Val Real, the facade of her anyway, opened her eyes to darkness and the quiet rap of Marya Hodges' hesitant knocking at the back door. She grinned, stretching from her face to her toes, and stalked off to answer the young lady's request.
****
"Mrs. Real? Mrs. Val? Are you ok?"
Marya had looked around Mrs. Real's yard just as hard as she'd looked around her own. Not for a skunk, in this case, but for whoever had tried to open her neighbor's back door.
And, thankfully, Marya had come up empty. No footprints marred the grass, or the back steps.
Marya knocked on the door again. The screen door was latched, from the inside. Marya had checked that first thing, as soon as she'd reached the top of the steps.
Her heart hadn't beaten any easier, knowing that. But at least everything looked like she'd imagined something. Still, Mrs. Val had told her and Ashley that she liked early mornings. "Can't sleep anyway, my knees and hips hurt if I stay in one position too long. I take a lot of naps to make up for it."
Marya listened, was rewarded with the faint creak, then thud, of the deadbolt rotating open.
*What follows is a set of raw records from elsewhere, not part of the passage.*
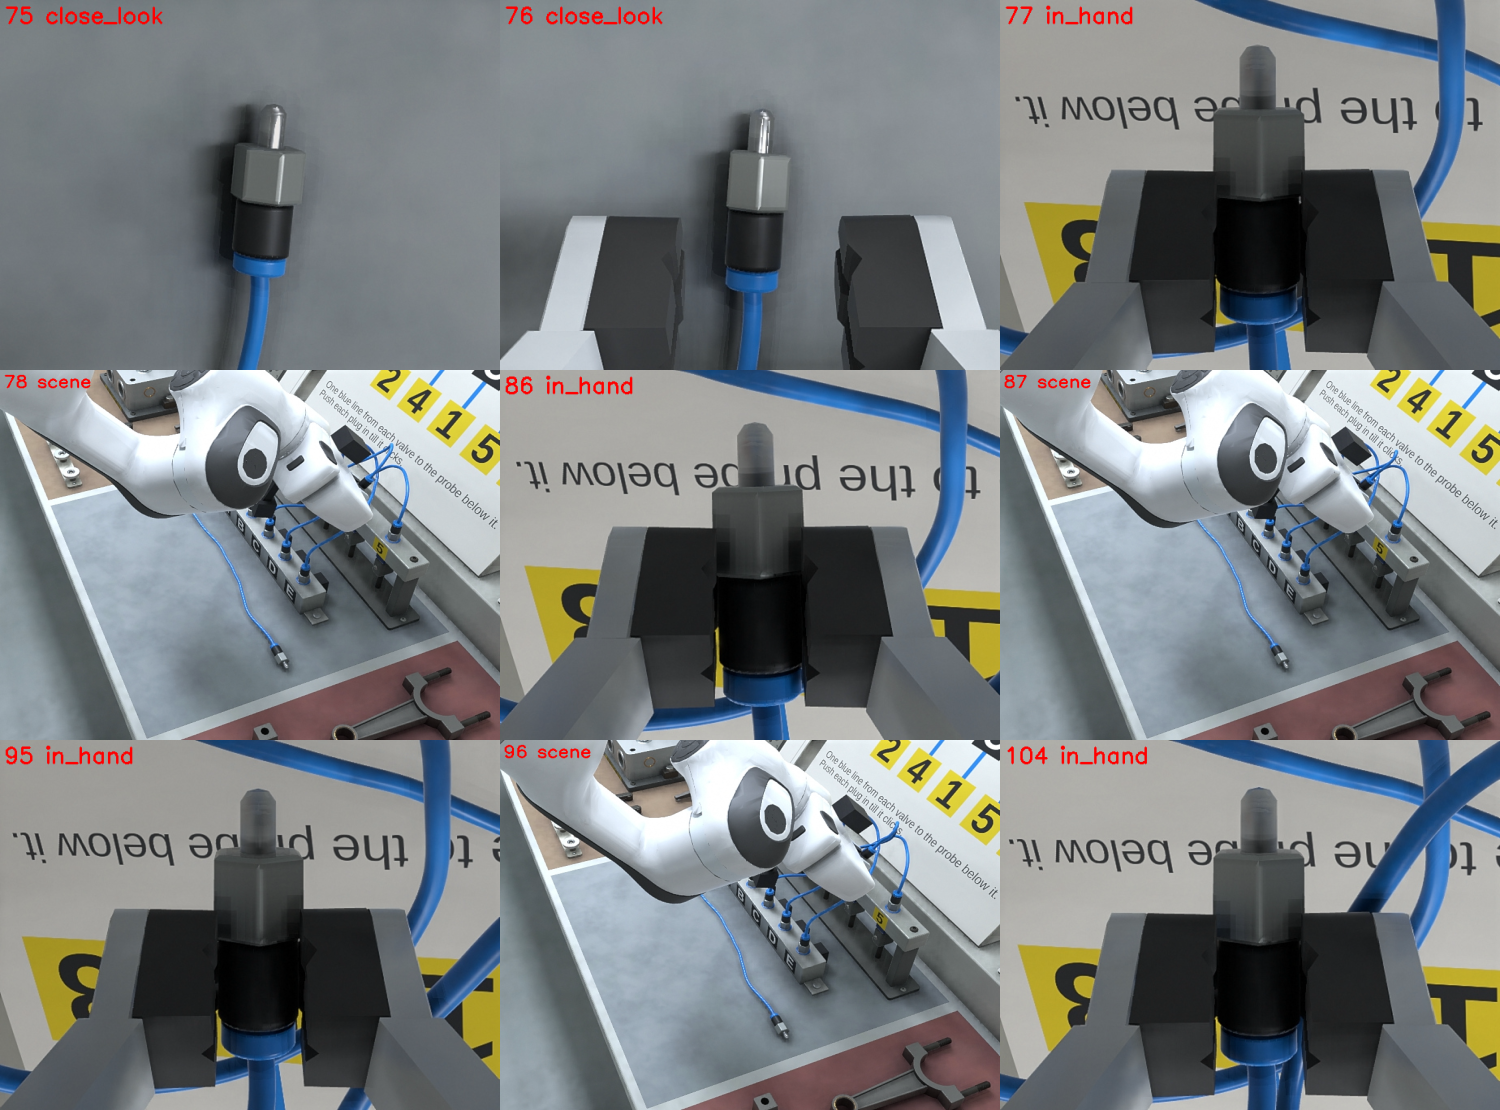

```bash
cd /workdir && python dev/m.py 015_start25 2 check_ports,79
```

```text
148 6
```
And then Mrs. Val opened the door. A lot quicker than Marya would have credited her. Mrs. Val moved with a lot more patience. Normally. "Is that you, Marya? Child, are you ok?"
Marya wanted to smile at that, her question thrown back at her. Really, she thought, what else would she be knocking on Mrs. Val's door for, except that something had gone wrong? A break-in or a breakdown.
Only, just like how easily she'd pulled the door open, Mrs. Val's voice was a lot stronger than it usually was. And Marya's neighbor stood a little taller, a little more even.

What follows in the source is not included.